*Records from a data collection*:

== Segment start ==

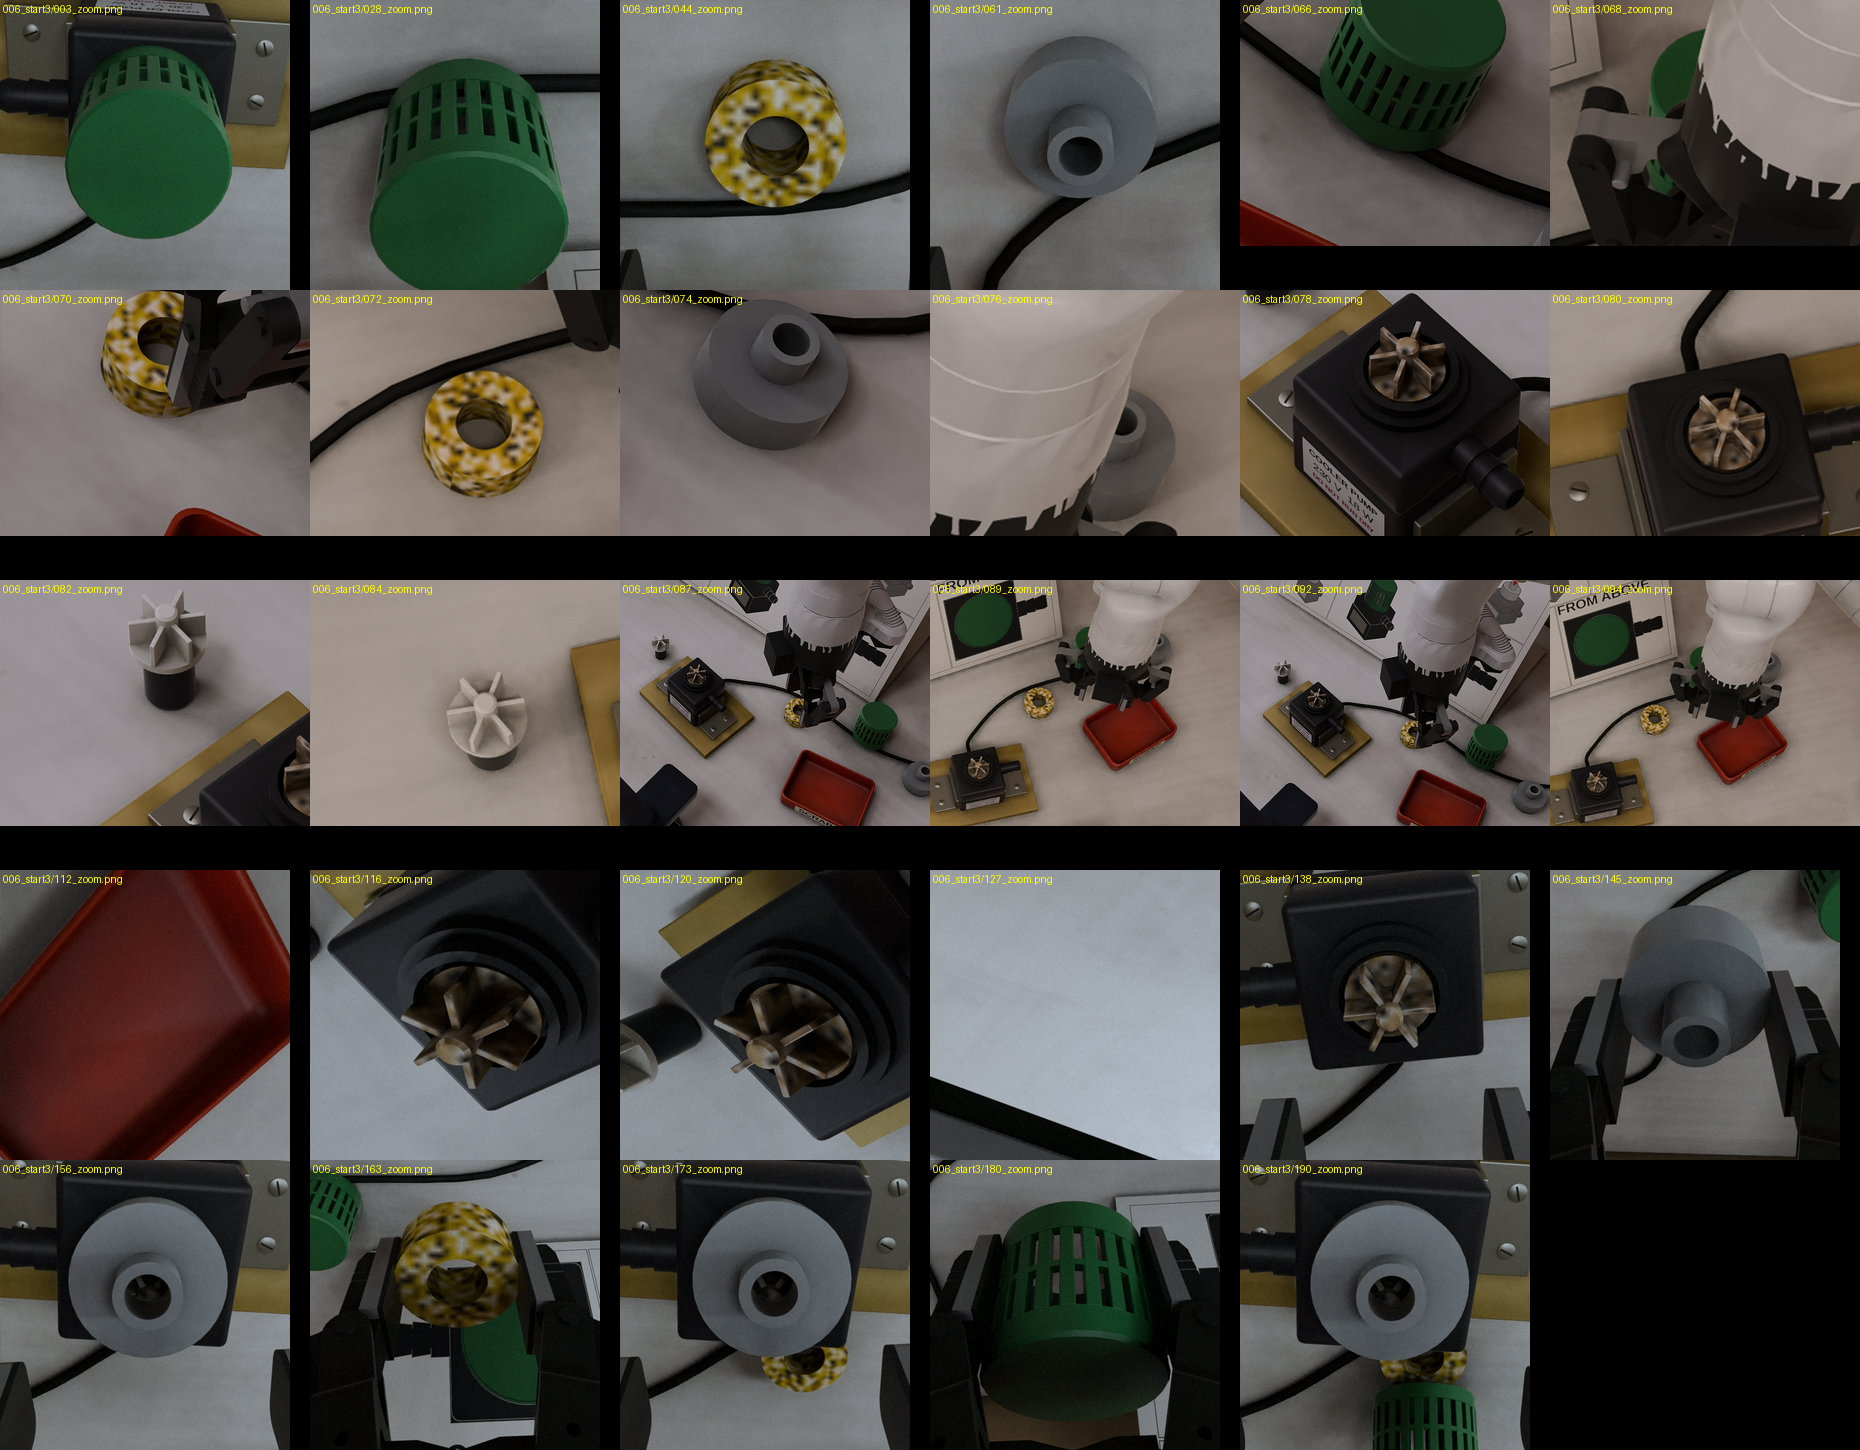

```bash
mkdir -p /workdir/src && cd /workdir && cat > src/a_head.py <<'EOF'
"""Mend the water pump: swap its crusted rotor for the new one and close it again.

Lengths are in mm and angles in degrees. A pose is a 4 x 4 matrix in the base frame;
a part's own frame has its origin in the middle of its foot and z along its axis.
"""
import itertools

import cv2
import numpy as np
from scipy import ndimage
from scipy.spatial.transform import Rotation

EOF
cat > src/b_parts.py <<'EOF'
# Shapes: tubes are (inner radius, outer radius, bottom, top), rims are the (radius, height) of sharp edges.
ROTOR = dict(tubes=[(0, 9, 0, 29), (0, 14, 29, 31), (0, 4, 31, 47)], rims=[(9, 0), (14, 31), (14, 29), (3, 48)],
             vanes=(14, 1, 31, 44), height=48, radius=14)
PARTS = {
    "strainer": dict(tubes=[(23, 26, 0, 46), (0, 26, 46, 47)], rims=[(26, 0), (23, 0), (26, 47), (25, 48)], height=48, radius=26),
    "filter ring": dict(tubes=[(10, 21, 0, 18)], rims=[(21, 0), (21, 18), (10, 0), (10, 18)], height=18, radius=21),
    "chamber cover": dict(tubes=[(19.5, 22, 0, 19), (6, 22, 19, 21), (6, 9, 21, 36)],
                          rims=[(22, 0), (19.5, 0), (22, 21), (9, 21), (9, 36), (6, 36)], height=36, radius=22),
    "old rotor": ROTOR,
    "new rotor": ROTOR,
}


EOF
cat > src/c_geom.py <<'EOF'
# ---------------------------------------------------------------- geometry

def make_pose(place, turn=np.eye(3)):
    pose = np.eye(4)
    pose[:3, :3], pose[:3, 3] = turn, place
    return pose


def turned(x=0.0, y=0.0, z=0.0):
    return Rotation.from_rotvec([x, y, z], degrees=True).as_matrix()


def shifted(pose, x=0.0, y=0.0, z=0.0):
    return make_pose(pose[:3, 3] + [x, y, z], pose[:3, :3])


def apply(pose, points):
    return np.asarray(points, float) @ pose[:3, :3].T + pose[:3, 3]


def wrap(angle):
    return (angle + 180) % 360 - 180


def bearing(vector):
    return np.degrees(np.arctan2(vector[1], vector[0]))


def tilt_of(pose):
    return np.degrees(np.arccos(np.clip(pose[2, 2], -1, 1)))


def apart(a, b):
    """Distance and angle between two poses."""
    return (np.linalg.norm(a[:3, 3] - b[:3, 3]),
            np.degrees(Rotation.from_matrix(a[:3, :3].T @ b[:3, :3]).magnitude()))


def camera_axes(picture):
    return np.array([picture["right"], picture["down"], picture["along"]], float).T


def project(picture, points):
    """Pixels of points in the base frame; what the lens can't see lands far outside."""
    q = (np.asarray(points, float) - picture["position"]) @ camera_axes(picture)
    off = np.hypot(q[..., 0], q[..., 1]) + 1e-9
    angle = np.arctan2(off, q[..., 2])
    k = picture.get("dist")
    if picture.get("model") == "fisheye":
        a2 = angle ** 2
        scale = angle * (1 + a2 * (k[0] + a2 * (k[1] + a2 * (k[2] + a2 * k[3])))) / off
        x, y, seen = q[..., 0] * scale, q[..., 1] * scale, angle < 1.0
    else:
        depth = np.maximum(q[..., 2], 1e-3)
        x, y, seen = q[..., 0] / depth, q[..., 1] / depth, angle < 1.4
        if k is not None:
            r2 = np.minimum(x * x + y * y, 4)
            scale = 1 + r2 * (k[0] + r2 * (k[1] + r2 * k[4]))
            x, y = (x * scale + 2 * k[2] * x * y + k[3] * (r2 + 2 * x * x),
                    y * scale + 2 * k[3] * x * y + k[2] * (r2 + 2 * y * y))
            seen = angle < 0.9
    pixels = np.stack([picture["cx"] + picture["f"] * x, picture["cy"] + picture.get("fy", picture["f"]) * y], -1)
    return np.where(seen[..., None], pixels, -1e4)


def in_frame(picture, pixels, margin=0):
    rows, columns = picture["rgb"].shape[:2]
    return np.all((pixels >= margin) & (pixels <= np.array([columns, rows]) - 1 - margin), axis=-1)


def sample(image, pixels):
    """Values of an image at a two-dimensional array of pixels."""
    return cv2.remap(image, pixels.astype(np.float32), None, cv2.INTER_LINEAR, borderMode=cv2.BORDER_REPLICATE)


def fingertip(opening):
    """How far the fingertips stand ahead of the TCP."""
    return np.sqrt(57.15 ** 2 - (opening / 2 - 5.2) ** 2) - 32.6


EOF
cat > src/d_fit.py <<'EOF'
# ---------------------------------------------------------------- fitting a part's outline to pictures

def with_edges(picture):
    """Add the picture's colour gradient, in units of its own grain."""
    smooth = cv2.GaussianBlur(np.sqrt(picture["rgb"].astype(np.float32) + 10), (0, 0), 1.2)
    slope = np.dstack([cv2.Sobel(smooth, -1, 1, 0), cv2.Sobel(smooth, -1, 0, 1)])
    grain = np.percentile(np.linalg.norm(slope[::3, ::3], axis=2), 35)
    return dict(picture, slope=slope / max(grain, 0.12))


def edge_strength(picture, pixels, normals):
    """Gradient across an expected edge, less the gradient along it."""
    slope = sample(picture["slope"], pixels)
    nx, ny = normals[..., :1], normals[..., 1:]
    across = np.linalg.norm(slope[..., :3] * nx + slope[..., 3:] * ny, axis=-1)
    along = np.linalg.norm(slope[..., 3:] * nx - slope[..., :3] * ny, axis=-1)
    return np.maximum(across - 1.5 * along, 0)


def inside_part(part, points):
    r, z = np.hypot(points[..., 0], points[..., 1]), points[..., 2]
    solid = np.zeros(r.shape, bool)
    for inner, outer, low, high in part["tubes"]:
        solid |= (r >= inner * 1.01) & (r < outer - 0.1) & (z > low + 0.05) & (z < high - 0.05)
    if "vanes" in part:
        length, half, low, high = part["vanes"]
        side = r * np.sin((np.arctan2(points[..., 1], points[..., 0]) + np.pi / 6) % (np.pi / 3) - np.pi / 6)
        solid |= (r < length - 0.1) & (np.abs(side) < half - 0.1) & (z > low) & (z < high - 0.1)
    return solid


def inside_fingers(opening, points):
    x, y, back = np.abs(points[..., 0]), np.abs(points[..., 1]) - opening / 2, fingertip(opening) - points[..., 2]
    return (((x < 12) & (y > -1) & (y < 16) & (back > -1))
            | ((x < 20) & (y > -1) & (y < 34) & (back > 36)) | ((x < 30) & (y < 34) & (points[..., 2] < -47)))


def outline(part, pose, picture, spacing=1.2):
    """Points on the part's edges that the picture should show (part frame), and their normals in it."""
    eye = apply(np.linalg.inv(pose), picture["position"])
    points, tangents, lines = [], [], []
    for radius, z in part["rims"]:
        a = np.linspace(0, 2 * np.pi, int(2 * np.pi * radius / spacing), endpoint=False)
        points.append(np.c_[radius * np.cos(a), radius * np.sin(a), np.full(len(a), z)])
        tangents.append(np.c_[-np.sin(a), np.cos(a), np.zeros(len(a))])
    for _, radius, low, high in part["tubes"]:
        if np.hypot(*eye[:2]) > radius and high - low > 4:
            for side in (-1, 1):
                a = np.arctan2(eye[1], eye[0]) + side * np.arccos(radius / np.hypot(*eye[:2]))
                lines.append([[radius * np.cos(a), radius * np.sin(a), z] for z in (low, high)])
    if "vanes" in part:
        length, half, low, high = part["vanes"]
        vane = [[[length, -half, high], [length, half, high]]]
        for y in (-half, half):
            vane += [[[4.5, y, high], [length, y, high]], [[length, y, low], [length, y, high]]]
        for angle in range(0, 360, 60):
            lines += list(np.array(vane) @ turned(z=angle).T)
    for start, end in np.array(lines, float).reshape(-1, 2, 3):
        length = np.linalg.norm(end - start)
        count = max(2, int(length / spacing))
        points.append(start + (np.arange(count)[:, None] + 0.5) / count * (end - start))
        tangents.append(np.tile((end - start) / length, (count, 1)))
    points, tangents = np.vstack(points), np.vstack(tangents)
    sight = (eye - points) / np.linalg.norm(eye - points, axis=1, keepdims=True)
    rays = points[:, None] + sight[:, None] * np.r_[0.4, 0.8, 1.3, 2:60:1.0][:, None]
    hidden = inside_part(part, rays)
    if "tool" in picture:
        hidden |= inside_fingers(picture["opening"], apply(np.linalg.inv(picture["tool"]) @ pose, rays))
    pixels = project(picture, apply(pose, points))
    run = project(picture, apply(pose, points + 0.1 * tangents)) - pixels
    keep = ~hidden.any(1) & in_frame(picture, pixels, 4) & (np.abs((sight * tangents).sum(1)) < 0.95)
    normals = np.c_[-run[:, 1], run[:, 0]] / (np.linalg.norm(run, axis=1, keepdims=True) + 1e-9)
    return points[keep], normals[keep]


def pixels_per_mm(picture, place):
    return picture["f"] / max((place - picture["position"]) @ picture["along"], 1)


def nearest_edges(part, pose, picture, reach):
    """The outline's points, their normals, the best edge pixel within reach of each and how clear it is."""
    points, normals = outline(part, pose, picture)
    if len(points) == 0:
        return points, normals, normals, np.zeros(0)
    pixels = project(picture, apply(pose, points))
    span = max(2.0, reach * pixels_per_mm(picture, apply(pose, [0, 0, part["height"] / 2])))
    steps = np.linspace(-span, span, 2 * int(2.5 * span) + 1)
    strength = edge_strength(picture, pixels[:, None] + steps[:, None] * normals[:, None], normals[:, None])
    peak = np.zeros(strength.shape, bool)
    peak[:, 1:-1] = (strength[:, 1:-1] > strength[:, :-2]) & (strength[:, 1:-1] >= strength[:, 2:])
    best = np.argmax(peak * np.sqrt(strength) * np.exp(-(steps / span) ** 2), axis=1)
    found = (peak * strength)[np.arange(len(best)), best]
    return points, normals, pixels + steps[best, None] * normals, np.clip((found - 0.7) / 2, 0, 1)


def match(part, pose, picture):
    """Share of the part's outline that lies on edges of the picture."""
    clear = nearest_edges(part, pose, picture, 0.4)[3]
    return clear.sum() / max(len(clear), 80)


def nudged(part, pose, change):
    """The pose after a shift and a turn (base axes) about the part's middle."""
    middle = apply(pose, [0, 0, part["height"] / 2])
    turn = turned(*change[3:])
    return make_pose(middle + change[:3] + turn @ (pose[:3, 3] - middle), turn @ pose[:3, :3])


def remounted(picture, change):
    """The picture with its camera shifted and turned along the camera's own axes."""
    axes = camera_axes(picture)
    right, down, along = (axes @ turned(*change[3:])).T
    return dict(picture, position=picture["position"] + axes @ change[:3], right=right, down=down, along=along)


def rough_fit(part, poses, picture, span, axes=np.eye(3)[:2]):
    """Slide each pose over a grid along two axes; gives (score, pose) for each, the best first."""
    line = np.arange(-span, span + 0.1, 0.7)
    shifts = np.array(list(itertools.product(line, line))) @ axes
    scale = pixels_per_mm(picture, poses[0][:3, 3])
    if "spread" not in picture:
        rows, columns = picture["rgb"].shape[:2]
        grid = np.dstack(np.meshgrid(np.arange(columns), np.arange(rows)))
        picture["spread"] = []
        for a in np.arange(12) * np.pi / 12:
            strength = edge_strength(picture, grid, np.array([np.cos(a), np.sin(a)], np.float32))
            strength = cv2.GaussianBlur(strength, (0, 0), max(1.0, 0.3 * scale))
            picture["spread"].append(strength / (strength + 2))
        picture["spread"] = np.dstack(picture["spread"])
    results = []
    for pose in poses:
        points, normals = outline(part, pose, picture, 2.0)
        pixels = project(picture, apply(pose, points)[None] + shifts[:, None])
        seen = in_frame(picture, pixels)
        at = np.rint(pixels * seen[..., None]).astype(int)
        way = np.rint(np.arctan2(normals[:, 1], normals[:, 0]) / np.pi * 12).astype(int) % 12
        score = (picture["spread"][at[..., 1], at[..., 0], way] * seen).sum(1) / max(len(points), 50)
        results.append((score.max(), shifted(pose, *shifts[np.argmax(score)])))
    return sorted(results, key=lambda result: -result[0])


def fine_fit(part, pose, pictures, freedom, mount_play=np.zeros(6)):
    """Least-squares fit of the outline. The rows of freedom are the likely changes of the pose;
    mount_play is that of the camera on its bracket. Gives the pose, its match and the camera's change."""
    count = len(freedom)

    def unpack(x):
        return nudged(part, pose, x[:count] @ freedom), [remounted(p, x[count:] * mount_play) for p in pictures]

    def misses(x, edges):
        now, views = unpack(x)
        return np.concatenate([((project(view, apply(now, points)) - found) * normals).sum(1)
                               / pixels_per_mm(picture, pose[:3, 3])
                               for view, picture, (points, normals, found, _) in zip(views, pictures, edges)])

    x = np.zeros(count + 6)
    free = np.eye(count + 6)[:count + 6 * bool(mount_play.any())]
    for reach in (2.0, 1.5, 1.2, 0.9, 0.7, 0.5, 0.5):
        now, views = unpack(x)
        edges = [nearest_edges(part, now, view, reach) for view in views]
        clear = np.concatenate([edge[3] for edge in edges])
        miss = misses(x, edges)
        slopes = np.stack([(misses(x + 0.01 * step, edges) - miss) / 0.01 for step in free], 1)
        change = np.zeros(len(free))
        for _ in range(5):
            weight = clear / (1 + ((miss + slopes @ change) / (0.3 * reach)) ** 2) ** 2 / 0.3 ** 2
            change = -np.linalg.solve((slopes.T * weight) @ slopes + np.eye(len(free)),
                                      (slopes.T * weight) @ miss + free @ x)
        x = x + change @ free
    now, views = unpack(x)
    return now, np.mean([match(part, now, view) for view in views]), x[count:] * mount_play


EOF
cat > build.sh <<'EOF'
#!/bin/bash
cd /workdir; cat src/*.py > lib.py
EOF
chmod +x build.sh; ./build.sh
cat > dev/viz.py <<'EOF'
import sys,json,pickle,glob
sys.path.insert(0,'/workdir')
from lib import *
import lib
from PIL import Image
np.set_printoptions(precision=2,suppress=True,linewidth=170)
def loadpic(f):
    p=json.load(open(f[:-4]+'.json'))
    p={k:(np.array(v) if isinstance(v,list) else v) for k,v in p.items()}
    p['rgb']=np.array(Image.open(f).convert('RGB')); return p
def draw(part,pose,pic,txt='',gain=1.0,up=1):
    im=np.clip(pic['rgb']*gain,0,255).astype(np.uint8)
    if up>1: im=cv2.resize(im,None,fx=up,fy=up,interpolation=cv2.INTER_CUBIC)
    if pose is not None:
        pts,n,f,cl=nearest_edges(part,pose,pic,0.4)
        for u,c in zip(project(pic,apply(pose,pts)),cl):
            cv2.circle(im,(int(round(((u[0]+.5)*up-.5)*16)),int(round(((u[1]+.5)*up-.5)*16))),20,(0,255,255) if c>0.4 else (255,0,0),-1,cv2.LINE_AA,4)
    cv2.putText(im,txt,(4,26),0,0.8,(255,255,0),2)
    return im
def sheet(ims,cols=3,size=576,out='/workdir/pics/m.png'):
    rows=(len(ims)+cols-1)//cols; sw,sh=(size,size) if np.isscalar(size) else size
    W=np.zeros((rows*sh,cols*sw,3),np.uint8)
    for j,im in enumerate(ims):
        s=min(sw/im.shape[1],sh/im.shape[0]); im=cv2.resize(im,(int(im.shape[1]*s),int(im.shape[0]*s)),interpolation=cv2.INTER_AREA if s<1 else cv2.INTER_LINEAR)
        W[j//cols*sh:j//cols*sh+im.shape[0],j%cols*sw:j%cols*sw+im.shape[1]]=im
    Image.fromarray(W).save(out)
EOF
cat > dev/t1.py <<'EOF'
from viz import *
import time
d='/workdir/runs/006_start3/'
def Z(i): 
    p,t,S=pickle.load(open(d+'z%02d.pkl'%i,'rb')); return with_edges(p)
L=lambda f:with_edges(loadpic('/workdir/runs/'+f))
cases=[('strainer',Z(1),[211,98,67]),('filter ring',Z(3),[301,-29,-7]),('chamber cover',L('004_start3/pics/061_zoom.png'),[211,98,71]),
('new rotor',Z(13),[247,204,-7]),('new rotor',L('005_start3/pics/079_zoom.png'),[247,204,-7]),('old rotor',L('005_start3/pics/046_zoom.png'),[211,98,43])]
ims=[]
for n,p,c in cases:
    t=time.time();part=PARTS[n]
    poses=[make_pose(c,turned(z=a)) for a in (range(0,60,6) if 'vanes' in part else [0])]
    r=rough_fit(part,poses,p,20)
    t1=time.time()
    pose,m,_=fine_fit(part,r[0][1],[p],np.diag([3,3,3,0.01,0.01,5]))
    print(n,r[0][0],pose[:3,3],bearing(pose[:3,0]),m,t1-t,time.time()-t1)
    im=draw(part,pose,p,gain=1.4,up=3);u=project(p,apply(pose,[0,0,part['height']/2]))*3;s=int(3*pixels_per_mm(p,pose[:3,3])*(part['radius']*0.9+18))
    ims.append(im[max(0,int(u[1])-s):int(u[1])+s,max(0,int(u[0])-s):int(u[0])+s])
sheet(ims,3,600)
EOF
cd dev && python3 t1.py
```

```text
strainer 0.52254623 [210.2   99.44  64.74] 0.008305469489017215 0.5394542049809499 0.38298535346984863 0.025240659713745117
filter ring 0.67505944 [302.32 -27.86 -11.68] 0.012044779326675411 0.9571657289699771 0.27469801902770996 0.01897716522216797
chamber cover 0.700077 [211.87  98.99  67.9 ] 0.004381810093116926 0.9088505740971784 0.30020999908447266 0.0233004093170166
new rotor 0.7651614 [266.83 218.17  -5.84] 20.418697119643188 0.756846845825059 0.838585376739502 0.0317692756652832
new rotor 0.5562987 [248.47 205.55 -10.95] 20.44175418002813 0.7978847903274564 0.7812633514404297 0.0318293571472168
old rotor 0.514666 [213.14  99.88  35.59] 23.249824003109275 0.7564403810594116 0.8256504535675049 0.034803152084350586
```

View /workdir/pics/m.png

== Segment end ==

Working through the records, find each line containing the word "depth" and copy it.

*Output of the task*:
        depth = np.maximum(q[..., 2], 1e-3)
        x, y, seen = q[..., 0] / depth, q[..., 1] / depth, angle < 1.4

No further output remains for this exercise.